Her books and articles have been published in Finnish, English, Russian, Ukrainian, German, Japanese, and other languages. In a series of #artcommunism articles, written in collaboration with David Graeber, she reflects on the possibility of a world in which the very idea of having a resume becomes meaningless: a world where everyone can become an artist.
Nika Dubrovsky and Allegra assistant editor Emilie Thevenoz sat down together over Zoom. Their chat covered the pedagogical concepts and ideas that guide Nika’s work, the ways anthropology can help children question the value systems they inherited and why that’s important, the way publishing houses are not quite ready yet for more open-sourced ways of sharing information, and the importance of asking the right questions.

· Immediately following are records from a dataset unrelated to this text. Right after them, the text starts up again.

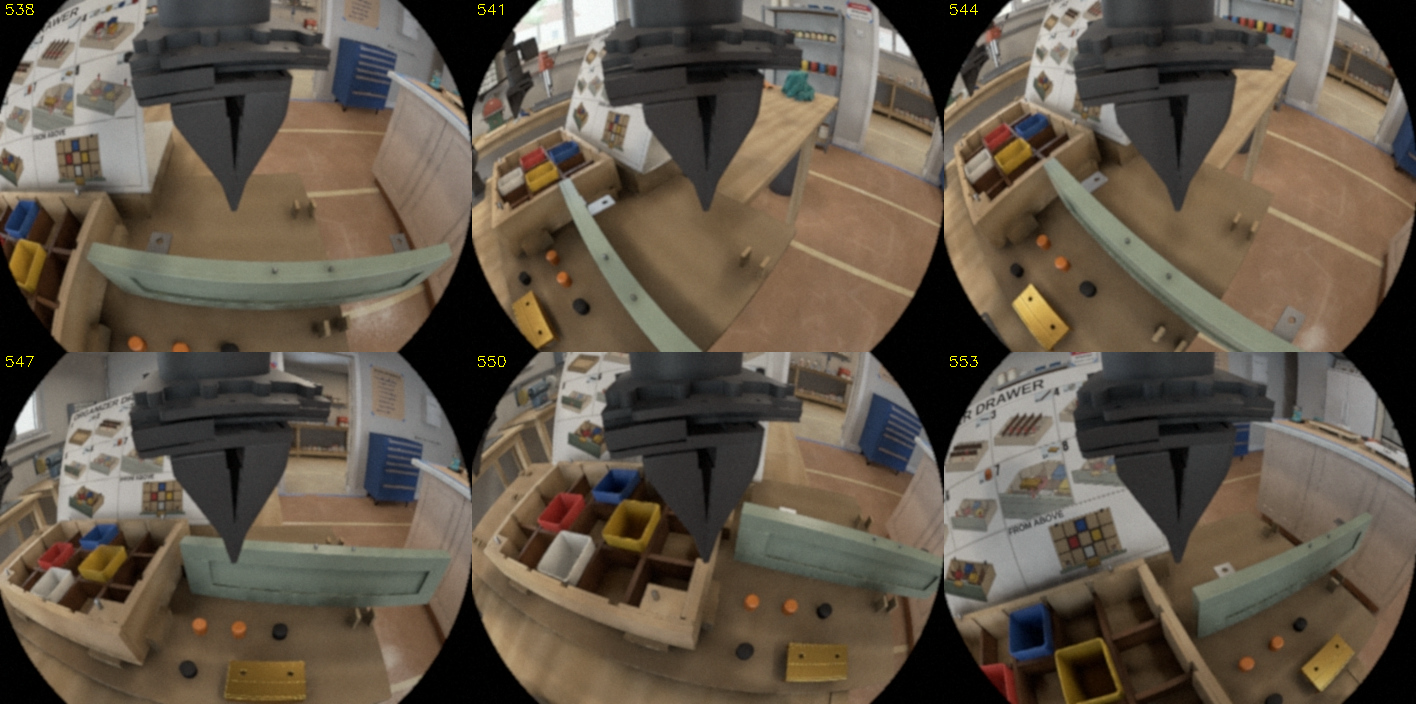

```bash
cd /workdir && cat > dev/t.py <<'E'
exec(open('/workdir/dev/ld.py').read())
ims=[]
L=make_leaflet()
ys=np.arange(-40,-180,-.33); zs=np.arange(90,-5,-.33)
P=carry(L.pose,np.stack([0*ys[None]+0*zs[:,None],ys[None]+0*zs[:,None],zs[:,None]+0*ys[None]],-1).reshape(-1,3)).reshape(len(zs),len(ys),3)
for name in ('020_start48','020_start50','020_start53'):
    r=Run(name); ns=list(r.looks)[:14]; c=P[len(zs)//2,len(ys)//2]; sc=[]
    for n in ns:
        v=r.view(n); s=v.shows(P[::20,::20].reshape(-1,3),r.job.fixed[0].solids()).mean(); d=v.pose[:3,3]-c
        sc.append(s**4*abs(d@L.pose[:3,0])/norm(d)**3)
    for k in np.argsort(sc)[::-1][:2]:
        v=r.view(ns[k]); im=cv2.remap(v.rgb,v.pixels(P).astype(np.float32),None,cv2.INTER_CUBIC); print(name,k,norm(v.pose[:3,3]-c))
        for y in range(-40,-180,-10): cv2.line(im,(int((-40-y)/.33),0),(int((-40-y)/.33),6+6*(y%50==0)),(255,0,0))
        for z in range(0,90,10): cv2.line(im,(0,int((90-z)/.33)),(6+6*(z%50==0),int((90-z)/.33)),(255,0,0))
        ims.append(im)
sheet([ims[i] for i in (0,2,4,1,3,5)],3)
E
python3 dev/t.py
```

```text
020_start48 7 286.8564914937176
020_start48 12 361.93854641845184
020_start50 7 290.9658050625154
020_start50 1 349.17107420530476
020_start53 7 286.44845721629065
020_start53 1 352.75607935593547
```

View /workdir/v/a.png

What makes a city a city? Who says? Drafted over decades out of a dialogue between artist and author Nika Dubrovsky, the late anthropologist David Graeber, and Nika’s then four-year-old son, this delightful and provocative book Cities Made Differently opens a space for invention and collaboration. Fusing anthropology, literature, play, and drawing, the book is essentially a visual essay that asks us to reconsider our ideas about cities and the people who inhabit them. Drawing us into a world of history and myth, science and imagination, Graeber and Dubrovsky invite us to rethink the worlds we inhabit—because we can, and nothing is too strange or too wonderful to be true.
Mainly it is about a public debate on how to rearrange our social spaces (the Health Care system, Education, and so on).
The creators hope that the tools, developed by the people working with the Visual Assembly project will be used by activists, artists, work collectives, and just people—all of us, to rethink how we relate to each other, how we live, study, and work.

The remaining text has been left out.